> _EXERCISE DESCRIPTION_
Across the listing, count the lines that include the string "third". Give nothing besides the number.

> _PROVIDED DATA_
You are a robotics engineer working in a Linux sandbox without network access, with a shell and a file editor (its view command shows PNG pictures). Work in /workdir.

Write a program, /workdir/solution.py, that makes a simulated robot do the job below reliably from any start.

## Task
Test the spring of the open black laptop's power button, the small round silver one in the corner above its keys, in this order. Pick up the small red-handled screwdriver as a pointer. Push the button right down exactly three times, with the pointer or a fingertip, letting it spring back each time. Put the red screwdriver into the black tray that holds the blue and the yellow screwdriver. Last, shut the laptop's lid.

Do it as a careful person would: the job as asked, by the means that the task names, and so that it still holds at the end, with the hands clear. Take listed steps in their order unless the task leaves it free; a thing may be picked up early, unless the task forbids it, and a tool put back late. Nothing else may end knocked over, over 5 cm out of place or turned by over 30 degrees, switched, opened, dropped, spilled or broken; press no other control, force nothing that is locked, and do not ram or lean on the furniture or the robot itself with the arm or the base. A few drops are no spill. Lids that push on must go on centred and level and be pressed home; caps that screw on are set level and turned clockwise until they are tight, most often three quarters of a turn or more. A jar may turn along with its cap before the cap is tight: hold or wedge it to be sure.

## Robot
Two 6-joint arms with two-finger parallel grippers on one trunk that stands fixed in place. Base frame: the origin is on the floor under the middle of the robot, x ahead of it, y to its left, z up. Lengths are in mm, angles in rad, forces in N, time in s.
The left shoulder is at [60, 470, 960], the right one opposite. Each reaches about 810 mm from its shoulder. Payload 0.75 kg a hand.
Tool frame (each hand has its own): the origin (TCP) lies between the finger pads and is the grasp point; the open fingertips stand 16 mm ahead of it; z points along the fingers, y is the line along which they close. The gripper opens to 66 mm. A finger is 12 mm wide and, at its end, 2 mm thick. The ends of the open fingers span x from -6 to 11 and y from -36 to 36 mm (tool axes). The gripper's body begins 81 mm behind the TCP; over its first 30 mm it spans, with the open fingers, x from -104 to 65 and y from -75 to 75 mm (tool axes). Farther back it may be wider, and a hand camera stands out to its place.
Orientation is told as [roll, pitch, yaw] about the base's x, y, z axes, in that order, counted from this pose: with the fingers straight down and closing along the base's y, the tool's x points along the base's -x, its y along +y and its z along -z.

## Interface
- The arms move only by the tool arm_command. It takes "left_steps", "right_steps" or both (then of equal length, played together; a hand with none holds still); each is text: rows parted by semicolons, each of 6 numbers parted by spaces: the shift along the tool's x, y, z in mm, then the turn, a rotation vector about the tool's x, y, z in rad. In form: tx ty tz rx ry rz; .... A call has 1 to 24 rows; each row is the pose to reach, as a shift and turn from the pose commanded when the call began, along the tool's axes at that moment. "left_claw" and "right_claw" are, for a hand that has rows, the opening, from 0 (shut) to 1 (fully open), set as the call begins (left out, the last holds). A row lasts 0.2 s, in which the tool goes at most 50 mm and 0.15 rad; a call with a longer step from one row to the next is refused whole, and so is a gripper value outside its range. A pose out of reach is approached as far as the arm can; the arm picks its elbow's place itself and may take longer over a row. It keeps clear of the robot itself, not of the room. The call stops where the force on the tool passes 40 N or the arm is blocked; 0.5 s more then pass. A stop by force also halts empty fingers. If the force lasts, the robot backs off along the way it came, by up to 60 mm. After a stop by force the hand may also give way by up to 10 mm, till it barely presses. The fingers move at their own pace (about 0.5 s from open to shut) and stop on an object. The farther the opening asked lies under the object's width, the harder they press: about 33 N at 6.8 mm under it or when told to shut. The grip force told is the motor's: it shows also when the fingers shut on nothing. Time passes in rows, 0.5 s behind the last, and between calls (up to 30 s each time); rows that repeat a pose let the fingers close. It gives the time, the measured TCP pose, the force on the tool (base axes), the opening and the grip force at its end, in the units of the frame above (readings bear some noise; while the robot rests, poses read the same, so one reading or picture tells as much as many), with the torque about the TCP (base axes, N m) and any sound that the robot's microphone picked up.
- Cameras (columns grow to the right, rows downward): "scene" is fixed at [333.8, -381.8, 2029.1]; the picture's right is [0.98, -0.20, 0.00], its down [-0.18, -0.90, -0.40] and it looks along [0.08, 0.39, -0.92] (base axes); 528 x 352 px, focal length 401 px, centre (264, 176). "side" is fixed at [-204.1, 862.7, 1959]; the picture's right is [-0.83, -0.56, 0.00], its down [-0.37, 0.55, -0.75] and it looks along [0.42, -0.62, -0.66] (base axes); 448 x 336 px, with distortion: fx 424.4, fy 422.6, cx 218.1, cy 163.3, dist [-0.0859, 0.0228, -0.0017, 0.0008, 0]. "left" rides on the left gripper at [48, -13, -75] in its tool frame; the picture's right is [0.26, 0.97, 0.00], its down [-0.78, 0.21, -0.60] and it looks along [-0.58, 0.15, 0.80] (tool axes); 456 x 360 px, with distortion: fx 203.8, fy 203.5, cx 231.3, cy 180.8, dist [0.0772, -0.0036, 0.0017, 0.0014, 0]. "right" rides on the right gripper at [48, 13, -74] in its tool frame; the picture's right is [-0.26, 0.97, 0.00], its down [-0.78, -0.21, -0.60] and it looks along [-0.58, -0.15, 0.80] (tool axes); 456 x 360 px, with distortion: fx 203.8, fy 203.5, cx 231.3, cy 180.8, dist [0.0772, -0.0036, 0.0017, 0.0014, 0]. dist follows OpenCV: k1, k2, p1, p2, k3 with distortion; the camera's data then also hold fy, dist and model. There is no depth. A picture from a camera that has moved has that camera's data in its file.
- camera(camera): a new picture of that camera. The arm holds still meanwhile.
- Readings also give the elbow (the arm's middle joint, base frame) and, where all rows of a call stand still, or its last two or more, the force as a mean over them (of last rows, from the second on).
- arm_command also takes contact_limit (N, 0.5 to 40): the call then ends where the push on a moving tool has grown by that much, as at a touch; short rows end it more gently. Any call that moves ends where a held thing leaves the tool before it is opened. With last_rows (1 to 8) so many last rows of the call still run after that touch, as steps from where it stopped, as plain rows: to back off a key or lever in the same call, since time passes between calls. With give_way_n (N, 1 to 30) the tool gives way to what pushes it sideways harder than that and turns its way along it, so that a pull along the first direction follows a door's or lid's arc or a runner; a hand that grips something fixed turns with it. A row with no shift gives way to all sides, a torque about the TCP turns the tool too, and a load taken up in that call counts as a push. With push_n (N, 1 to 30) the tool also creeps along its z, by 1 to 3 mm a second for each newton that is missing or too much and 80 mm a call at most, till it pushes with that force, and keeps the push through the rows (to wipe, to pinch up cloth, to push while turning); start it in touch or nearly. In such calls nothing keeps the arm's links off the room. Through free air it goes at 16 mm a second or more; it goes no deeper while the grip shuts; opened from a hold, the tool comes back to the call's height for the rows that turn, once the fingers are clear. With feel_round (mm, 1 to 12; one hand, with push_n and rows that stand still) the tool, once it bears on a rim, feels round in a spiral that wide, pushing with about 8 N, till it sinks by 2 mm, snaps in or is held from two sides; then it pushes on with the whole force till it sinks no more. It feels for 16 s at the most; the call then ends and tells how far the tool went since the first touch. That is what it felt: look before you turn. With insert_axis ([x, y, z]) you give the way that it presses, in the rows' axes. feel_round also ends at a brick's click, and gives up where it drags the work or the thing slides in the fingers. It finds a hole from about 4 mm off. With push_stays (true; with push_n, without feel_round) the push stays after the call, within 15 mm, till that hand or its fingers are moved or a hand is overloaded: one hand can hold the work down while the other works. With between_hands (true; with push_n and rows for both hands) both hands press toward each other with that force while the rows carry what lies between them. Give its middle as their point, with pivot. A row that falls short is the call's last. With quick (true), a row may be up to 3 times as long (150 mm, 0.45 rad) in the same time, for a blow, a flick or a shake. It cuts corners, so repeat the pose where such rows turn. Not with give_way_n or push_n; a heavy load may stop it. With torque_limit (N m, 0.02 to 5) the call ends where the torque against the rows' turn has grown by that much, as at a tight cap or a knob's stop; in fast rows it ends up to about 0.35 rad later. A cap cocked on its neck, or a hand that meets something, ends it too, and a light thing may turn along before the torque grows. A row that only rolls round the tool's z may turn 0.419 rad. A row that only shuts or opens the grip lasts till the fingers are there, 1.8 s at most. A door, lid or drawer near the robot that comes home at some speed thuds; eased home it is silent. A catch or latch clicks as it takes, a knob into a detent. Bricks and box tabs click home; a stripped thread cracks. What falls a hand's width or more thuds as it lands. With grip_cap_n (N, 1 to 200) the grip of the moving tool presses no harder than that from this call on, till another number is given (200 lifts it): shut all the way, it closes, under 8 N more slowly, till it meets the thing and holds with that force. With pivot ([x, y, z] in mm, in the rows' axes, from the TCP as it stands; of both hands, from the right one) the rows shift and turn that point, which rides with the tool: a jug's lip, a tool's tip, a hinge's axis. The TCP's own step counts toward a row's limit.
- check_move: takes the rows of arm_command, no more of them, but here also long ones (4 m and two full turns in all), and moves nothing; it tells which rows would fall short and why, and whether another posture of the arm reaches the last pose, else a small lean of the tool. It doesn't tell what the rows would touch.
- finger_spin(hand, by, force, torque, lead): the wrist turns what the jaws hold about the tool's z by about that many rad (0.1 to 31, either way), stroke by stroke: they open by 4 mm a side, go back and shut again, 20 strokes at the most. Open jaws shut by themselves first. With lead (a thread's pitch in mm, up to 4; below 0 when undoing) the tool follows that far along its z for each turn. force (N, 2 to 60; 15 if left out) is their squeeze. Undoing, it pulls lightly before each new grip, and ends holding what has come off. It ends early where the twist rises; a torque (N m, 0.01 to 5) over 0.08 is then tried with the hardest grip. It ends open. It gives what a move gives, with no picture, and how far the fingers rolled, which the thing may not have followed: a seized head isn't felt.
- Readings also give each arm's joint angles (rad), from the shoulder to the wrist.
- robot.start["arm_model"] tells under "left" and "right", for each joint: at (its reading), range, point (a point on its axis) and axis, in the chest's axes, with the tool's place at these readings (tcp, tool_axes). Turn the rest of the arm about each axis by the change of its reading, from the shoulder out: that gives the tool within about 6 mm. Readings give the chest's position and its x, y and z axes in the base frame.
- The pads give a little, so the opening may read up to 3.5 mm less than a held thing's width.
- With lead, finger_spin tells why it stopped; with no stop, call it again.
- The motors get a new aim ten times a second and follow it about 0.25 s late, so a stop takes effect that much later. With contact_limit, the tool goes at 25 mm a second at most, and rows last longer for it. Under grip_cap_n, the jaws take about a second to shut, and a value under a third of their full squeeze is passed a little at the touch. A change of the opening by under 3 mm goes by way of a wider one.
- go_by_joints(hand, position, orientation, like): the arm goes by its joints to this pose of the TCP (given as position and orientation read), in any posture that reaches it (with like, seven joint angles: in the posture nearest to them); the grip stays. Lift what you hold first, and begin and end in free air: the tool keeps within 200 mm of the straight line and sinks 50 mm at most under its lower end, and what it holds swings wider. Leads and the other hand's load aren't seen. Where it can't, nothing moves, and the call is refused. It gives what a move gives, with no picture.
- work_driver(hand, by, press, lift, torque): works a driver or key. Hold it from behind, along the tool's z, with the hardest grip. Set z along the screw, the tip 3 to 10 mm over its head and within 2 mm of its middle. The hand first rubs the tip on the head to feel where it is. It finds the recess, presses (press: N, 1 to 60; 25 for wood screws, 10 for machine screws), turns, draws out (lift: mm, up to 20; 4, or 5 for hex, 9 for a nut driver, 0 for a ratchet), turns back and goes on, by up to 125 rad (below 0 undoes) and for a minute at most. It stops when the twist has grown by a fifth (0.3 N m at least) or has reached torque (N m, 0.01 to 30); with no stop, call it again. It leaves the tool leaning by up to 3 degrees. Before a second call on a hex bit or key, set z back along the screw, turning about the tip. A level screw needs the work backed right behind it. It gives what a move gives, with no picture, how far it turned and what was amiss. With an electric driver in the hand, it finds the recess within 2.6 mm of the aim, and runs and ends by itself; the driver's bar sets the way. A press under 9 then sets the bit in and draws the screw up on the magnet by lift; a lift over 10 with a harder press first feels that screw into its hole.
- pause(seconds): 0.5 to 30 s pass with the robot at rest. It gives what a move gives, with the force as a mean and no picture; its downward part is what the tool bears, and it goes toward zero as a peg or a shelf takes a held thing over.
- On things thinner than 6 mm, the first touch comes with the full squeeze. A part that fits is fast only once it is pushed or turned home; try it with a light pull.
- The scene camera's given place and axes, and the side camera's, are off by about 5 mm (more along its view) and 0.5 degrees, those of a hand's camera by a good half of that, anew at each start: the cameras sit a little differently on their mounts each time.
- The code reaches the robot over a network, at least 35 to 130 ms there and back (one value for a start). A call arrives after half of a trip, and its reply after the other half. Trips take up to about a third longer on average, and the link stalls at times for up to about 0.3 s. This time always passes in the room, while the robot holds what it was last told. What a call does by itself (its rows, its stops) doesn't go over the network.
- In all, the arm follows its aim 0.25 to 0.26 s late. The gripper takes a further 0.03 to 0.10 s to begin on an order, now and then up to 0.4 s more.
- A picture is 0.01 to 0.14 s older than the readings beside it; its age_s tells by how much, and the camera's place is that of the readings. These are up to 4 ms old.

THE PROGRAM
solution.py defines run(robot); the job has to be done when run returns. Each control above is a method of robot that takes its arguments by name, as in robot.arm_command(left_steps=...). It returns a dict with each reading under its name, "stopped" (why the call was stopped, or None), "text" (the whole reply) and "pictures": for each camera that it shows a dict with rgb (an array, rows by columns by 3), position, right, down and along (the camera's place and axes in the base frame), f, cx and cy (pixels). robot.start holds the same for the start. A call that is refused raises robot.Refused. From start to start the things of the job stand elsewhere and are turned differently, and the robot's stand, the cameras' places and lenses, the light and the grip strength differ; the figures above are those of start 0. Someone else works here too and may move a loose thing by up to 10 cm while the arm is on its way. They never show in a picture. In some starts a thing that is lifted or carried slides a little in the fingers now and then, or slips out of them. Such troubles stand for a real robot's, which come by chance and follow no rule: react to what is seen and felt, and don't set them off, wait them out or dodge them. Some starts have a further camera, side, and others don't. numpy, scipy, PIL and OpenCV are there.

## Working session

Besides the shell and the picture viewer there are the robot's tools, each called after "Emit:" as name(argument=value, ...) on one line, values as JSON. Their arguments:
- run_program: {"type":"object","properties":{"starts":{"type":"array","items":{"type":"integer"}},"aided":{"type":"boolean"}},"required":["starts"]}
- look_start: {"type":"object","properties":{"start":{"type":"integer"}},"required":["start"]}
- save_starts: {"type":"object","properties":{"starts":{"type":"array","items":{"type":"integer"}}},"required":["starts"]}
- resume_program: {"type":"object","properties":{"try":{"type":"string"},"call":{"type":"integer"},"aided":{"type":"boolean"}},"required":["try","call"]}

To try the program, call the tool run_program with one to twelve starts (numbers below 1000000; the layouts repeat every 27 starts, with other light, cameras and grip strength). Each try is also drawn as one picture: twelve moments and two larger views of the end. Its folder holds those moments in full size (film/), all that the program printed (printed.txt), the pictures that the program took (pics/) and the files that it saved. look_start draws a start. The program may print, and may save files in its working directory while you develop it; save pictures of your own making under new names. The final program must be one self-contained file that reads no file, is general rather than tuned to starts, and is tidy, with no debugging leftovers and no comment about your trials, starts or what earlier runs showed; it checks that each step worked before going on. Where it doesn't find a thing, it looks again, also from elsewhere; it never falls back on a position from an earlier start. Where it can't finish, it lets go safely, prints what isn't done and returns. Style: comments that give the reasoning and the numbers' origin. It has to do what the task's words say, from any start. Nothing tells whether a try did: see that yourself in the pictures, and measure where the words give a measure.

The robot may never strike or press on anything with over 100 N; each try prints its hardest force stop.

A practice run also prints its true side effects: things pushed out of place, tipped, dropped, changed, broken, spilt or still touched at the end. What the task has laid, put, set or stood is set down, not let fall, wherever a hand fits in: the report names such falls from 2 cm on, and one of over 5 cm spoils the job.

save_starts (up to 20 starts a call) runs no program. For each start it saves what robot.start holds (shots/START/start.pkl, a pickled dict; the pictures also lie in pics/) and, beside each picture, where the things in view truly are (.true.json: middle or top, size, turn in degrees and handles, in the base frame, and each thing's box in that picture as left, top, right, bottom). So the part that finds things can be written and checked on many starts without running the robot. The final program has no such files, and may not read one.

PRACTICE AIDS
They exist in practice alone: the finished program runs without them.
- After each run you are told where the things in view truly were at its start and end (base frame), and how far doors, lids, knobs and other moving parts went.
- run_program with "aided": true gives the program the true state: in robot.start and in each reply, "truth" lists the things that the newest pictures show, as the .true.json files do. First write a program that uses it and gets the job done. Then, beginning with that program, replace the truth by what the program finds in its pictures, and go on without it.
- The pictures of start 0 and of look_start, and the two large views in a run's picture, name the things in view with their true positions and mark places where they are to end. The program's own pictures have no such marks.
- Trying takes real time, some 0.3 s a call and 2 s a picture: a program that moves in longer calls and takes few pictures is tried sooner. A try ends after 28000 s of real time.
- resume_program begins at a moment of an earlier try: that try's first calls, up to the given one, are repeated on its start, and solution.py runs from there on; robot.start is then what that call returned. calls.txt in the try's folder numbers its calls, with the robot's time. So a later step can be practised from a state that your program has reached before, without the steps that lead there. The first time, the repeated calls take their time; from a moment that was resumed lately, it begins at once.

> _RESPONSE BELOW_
2